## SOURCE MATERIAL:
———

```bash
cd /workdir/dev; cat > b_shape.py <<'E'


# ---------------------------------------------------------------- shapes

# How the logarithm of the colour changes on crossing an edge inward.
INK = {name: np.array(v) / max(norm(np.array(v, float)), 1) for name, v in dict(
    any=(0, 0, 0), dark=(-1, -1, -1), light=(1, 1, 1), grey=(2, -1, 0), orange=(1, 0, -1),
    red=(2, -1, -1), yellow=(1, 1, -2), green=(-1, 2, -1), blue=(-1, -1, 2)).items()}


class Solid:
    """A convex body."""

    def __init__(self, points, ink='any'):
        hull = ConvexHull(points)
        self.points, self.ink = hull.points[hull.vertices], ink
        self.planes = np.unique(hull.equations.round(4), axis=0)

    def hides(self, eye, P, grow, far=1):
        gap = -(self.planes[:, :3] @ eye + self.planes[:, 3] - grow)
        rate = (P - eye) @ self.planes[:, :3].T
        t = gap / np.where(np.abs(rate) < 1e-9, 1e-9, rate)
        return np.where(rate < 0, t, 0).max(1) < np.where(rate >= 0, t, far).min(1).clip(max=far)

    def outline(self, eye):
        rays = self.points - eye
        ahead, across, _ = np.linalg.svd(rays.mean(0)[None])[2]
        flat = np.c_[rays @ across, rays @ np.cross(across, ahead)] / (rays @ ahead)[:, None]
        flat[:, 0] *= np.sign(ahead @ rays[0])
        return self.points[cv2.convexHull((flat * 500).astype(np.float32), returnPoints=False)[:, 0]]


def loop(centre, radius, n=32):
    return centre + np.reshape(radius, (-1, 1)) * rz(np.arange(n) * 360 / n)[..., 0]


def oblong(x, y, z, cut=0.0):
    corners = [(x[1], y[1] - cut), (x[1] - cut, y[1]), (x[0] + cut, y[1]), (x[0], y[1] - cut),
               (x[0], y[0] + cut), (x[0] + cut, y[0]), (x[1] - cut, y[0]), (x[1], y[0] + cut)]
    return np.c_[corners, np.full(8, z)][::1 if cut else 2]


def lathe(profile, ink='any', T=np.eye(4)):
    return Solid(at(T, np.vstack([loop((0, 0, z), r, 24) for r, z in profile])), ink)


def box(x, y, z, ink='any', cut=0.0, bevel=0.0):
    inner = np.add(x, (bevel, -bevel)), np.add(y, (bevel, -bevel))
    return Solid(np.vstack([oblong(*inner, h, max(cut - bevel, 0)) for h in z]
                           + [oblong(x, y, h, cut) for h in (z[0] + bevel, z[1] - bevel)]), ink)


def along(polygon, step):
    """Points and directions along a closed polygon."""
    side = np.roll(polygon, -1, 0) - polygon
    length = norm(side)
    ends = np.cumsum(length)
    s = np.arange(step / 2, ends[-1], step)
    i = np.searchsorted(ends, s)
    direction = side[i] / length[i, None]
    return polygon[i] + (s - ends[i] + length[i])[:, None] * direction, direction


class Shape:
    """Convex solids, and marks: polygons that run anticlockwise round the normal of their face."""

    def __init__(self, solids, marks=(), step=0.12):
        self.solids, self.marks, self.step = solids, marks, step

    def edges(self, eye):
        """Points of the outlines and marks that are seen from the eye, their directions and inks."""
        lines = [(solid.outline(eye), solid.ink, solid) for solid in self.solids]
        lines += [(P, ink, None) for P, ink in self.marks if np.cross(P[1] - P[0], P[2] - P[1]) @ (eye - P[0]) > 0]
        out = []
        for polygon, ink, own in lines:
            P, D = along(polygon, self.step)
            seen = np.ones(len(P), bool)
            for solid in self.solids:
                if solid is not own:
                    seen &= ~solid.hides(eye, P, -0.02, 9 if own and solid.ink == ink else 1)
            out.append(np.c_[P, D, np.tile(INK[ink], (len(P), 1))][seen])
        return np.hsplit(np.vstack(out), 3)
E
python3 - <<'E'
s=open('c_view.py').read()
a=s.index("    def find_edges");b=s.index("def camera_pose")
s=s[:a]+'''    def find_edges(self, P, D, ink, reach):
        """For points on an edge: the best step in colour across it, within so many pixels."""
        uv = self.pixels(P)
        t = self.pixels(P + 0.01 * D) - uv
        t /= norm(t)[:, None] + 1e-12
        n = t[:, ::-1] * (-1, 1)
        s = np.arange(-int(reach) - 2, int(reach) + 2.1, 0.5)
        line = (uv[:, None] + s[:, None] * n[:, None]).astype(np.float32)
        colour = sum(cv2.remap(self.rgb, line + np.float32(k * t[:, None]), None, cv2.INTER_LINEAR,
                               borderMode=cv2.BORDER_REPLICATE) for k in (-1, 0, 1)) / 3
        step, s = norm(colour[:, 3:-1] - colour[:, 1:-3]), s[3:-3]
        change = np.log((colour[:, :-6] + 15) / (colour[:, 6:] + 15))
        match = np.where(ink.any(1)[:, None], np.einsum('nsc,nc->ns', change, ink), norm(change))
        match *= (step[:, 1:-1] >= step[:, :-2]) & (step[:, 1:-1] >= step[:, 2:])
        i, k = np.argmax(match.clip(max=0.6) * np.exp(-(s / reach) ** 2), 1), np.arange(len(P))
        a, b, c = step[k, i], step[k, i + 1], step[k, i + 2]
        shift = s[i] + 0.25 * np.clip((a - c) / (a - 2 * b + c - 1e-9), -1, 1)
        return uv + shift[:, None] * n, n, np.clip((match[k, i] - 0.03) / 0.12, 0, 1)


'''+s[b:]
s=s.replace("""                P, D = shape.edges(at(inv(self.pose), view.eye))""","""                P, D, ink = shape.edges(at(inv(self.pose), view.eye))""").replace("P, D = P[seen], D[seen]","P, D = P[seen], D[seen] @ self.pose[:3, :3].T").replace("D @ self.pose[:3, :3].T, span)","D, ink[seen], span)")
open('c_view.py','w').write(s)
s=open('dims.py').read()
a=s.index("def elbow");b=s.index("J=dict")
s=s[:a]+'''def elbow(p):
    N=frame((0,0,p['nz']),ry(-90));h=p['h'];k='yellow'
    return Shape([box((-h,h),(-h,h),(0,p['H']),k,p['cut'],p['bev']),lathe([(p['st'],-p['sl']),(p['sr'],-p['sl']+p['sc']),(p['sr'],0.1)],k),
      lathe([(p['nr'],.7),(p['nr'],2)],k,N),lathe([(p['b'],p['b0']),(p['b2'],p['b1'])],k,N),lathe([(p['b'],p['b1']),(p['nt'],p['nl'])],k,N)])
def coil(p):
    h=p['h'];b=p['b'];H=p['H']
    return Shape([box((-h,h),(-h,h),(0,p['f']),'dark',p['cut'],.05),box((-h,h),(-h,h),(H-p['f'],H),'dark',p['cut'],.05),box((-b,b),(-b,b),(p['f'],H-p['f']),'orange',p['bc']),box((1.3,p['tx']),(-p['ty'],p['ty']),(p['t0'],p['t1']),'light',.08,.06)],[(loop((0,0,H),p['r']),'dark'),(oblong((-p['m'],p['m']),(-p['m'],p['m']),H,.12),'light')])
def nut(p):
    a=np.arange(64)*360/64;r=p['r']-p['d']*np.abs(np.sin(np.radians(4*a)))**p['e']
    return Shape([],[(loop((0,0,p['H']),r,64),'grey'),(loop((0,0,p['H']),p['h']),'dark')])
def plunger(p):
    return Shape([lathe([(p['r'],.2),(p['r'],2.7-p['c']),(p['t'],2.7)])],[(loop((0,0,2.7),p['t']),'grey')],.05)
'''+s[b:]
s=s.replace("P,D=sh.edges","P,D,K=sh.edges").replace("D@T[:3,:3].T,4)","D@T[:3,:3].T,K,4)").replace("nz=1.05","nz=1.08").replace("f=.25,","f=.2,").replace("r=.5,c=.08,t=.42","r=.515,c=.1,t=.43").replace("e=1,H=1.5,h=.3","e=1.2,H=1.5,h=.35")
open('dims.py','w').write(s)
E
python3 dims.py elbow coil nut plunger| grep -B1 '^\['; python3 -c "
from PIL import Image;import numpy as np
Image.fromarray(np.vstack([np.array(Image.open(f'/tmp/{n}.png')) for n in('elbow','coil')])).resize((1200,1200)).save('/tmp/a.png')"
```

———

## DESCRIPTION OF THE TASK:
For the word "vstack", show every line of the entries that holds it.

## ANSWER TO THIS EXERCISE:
    return Solid(at(T, np.vstack([loop((0, 0, z), r, 24) for r, z in profile])), ink)
    return Solid(np.vstack([oblong(*inner, h, max(cut - bevel, 0)) for h in z]
        return np.hsplit(np.vstack(out), 3)
Image.fromarray(np.vstack([np.array(Image.open(f'/tmp/{n}.png')) for n in('elbow','coil')])).resize((1200,1200)).save('/tmp/a.png')"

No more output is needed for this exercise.